Wang Xin, Xu Zheng, Miao Chang-Hong
Department of Anesthesiology, Shanghai Cancer Center and Cancer Institute, Shanghai Medical College, Fudan University, Shanghai, P.R. China.
PLoS One. 2014 Jan 20;9(1):e85760. doi: 10.1371/journal.pone.0085760. eCollection 2014.
Several epidemiological studies have been conducted to address the later effect of anesthesia on neurodevelopment in children. However, the results are still inconclusive.
We here conducted a systematic review and meta-analysis to summarize the currently available clinical and epidemiologic evidence on the association of anesthesia/surgery with neurodevelopmental outcomes in children by searching PubMed, EMBASE, and Web of Science database (from January-1 2000 to February-1, 2013). The evaluation of neurodevelopment includes language and learning disabilities, cognition, behavioral development, and academic performance. Both retrospective and prospective studies were included. Data were abstracted from seven eligible studies. We estimated the synthesized hazard ratios (HR) and 95% confidence interval (CI) according to inter-study heterogeneity.

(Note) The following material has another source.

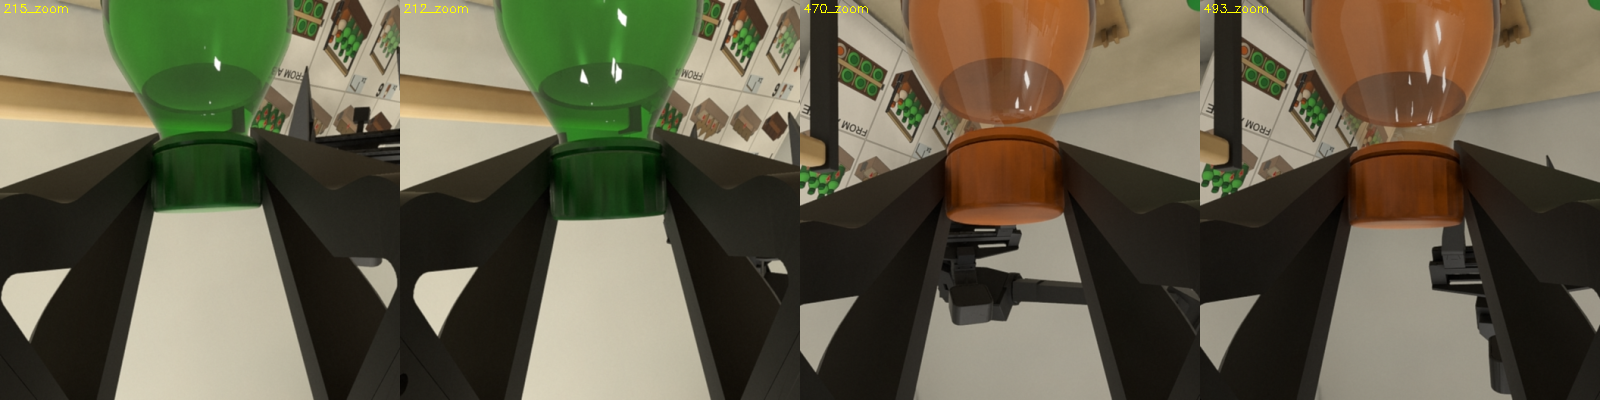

The pooled HR for the association of anesthesia/surgery with an adverse behavioral or developmental outcome was 1.25 (95% CI, 1.13-1.38, P<0.001; random-effects model) in children undergoing the first anesthesia before the age of 4-year. Then we analyzed the factors for this association using meta-regression method. It showed that it was the number of times of exposure (HR = 1.75, 95% CI 1.31-2.33; P<0.001) rather than the time at exposure before 4-year (HR = 1.08, 95% CI 0.87-1.34 for the effect of per 1-year early exposure; P = 0.47) is a risk factor for neurodevelopmental impairment.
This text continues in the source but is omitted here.